The pandemic created some exceptional challenges, with much of the on-trade market still shut for large parts of last year. However, we experienced strong growth in the off-trade in New Zealand, benefiting from new supply agreements with major retailers. As the on-trade market began to emerge and open up in Asia in the second half, we’ve been very encouraged by the return of demand, particularly luxury on-trade.

“We have continued to invest in growth in 2022 and further strengthen the business’s fundamentals to position us for further expansion. Like every company in our sector, we have had to manage extraordinary supply chain headwinds and inflationary pressures impacting our costs. However, we plan to mitigate this impact through greater operational efficiency this year. The loss also reflects several one-off administrative costs due to the LSE listing process, but we are now in a strong position for profitability and growth.

“Consumers’ demand for ‘premiumisation’ continues unabated, underpinning our strategy and the long-term opportunity for East Imperial.

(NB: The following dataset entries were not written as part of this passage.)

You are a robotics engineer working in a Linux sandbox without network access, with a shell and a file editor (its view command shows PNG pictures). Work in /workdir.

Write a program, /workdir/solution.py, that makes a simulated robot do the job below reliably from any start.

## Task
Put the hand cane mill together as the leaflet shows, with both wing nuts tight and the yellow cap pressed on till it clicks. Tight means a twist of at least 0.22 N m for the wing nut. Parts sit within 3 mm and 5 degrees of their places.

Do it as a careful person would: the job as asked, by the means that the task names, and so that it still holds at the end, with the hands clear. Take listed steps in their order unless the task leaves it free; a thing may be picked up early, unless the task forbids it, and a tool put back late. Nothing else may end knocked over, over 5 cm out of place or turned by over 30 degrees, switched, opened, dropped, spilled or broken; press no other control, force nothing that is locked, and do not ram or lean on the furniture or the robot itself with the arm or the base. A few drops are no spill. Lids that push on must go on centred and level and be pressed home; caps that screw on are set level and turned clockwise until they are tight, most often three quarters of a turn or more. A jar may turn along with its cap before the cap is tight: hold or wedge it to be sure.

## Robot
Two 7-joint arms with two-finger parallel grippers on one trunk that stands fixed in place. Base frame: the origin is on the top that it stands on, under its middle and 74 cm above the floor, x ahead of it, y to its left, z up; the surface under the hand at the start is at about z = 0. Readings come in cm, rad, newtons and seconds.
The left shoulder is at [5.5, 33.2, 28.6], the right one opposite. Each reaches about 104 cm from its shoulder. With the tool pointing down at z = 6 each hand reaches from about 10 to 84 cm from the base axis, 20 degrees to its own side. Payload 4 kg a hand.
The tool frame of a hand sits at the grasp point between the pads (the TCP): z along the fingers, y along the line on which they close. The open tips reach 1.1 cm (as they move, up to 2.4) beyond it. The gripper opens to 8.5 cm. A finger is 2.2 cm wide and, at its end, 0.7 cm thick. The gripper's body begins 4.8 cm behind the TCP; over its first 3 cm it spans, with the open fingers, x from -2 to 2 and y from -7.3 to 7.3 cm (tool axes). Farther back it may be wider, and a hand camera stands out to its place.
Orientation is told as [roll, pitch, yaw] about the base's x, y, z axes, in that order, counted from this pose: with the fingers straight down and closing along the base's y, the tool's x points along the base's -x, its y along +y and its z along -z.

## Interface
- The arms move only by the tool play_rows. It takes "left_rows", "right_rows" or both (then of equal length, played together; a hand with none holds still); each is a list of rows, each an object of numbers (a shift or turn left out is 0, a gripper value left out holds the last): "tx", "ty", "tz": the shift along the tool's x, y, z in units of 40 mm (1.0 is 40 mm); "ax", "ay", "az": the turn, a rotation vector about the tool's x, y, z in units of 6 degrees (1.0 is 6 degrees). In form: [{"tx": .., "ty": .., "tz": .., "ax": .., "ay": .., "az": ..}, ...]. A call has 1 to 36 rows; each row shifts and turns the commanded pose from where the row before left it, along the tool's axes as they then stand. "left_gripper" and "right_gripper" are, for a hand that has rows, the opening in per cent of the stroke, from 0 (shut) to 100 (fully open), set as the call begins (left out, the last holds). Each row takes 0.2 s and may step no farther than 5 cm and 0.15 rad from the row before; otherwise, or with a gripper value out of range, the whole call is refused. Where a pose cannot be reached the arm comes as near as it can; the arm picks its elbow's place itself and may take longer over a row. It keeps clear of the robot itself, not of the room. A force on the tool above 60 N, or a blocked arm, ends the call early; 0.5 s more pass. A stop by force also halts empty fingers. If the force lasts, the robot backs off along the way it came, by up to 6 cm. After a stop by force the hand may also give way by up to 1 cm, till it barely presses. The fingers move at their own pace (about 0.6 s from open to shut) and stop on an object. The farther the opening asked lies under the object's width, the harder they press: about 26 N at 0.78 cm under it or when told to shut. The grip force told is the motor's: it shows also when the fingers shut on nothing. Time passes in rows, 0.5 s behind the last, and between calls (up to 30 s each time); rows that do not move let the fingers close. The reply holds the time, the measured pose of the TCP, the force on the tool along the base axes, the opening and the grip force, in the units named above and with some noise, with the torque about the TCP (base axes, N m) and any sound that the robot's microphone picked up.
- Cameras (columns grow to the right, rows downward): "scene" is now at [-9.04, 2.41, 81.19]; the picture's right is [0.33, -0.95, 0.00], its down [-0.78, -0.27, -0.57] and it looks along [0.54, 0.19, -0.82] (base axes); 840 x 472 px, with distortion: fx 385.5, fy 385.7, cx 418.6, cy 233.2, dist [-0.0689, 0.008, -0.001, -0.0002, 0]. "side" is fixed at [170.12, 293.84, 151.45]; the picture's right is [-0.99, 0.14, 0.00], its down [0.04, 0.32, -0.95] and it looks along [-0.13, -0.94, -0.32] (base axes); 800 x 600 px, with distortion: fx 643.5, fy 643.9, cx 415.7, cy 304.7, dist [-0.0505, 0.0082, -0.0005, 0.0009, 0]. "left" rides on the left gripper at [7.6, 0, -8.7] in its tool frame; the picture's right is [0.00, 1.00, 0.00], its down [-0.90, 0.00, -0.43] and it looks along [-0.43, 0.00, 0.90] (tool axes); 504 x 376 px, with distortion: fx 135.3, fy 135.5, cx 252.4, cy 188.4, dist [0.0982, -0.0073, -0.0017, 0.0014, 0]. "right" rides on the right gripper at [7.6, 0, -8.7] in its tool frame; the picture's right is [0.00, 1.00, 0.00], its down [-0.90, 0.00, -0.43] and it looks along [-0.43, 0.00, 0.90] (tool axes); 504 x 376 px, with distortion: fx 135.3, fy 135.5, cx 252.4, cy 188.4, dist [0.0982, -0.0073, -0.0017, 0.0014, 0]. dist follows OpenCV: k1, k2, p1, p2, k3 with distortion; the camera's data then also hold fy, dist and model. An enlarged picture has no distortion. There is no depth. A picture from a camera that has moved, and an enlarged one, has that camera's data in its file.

I am confident we have the platform, the team and the resources to become the most admired premium brand of mixers and create a highly valued company for our shareholders.”

On the markets this morning, the FTSE 100 has opened flat at 7,863.3pts.

Early risers include McBride, up 4.1% to 33.1p, Hilton Food Group, up 4% to 705p and Greencore, up 2.9% to 88.25p.

Fallers include Deliveroo, down 1.2% to 108.1p and Reckitt Benckiser, down 0.4% to 6,402p.

This week in the City

After the flurry of results over the past couple weeks, the post- May Day Bank Holiday week looks a little quieter, although there are still a few announcements in the diary.

Later this morning sees Ocado host its AGM, with Reckitt Benckiser’s tomorrow.

Tomorrow brings a Q1 trading update from European Coke bottler Coca-Cola HBC and GSK spin-off Haleon.

In the US Kraft Heinz posts its first quarter results on Wednesday.

Thursday sees a trading update and AGM for Glanbia. Kellogg’s will post its Q1s and Post Holdings will issue half-year results.